I got to discover the true feelings of my peers in history the other day, and it was ugly.  We went from talking about the Supreme Court to an improvised debate on gay marriage and gay rights.  It’s something that, as a Libertarian, I feel strongly about–it’s one of the two issues I’ll stand up for.  People should be allowed to love whoever they want, especially if they’re born with a certain mindset, and there’s nothing wrong with being gay.  As Christians, they should be allowed to get married if they want to; unions are cool, but who established that being gay was so wrong?  It’s not even been confirmed that Soddom’s sin was homosexuality.  I saw this on the History channel.  It was that these people were violent.  You know, there’s separation of church and state over hyahh, and I think we should keep it that way.  The government has no business to defend that stupid Christian ideal.  I also think that gay people should totally be allowed to adopt children, most especially since they can’t have them without an artificial aspect or like…cheating bisexually.  Some would argue that children who grow up with gay parents would suffer from tons of discrimination, but so what?!  It’ll give the child the morals of diversity and acceptance.  What doesn’t kill you only makes you stronger, or something like that.  The whole reason we have homophobia today is not because we were born with it; our parents engraved it into our brains.

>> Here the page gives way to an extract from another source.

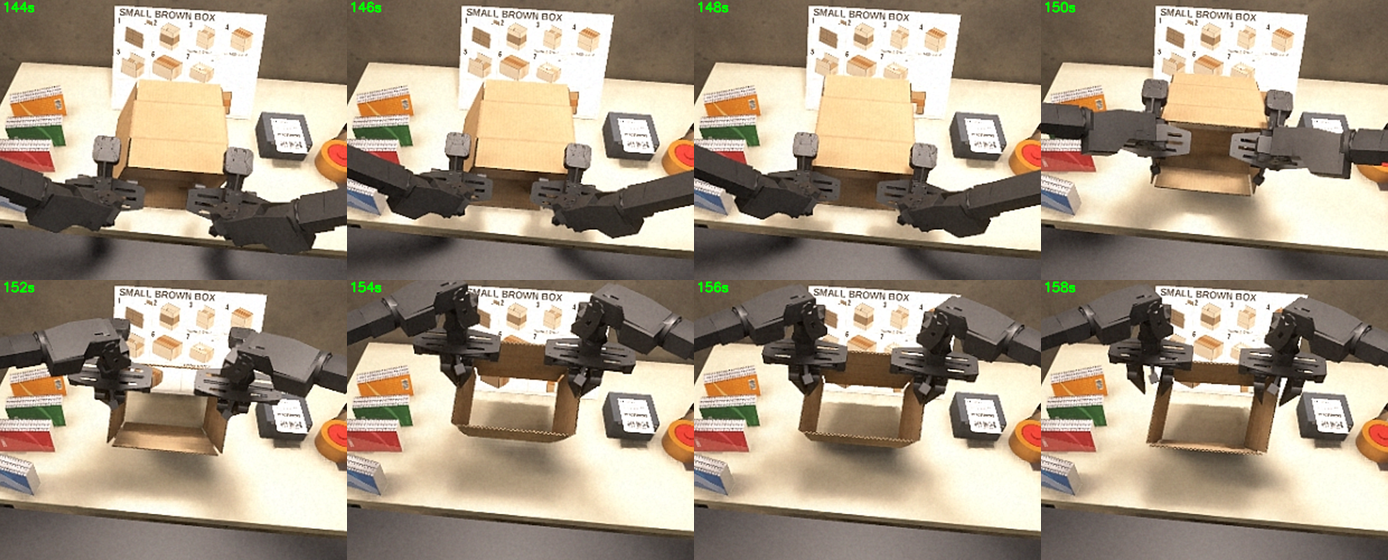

Of course, I was a loud defendant.  When I said something along the lines of, “Gay people are just that–people, and they have feelings, too.  Love is love!” a good half of the class laughed at me (when I told Erika that I felt like standing up and flicking them all off, she said I should have).  Most of the other girls totally backed me up, and two or three sat there silently listening, but the majority of the guys went crazy.  One asshole in particular basically said that it should be illegal to be gay, to which the only guy on my side responded, “That’s like making laws against being black.”  Which is very true, actually.  Although I can’t vouch for this from experience, homosexuality is a mentality you’re born with.  It’s not a choice.  If it was more universally accepted and if we eliminated all this discrimination, I believe we’d find that more apparent; little gay boys wouldn’t claim to have crushes on girls.  They’d be able to be themselves, and they could express that.  Same with little lesbian girls.  Homosexuality isn’t gross.  In fact, the persecution gays face today is similar to that blacks faced back just before the Civil Rights movement.  There are hate crimes, there are offensive words and there’s tons of discrimination.

It took me a while to calm down after that debate, but I enjoyed it.  Sure, my voice wavered while I stood up for what I believe in, and I was shaking afterwards  because I’d voiced my own opinion to a crowd of people I hardly know, and then some of them thought I was dumb.  As for homophobes, I say they’re not comfortable enough with their own masculinity or femininity.  And it was only the jocky extreme right-wing Christian football players who argued.  I sure am comfortable with myself.  I’m straight and I like guys.  But I won’t despise your very flesh and blood if you aren’t the same.  In fact, we might get along pretty snazzy.  If it doesn’t affect them directly, then why do they want to do everything in their power to prevent it?!  Change is good.  It’s the twenty-first century.  I just want some justice.  Someday, though, they’ll see, and there’ll be a Gay Rights movement, and they’ll get the equality they want and deserve.

By the way, I’ve been listening to Jenny Lewis a lot more lately.  My favourite two songs off her solo album are “The Charging Sky” and “Rise Up With Fists!!” but just to be fair, I really love everything Jenny’s put out thus far.  Oh, Rilo Kiley’s new album, “Under the Blacklight” is going to be awesome and nothing has leaked yet as far as I know and I’m uber-excited because it’s coming out in August around my birthday (actually, if it comes out on the 20th like I heard it would, then it’ll be eight days before I turn seventeen).